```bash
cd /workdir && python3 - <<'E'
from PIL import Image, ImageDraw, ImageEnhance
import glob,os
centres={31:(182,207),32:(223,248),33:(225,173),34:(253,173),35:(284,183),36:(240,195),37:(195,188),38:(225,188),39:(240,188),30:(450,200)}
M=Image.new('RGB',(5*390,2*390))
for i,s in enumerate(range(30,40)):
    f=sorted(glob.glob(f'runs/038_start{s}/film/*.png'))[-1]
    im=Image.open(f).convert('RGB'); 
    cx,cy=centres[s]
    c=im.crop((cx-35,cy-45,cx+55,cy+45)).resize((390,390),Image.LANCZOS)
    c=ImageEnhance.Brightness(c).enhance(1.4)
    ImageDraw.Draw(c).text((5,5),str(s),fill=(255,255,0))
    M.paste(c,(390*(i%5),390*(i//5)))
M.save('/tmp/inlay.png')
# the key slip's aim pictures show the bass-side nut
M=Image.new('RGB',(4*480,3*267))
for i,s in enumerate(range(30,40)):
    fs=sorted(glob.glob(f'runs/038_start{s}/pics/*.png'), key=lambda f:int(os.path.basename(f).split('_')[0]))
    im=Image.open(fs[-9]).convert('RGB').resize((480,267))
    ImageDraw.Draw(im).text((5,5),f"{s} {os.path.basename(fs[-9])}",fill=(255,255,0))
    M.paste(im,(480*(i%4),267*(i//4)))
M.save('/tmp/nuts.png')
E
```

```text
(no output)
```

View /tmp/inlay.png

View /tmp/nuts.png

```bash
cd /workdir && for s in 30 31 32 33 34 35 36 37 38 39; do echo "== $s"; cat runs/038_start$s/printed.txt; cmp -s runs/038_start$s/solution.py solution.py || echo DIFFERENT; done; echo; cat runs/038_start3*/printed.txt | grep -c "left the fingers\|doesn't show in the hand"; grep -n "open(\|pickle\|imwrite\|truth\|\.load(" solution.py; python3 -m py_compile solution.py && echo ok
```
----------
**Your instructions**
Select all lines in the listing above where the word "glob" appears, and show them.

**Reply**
import glob,os
    f=sorted(glob.glob(f'runs/038_start{s}/film/*.png'))[-1]
    fs=sorted(glob.glob(f'runs/038_start{s}/pics/*.png'), key=lambda f:int(os.path.basename(f).split('_')[0]))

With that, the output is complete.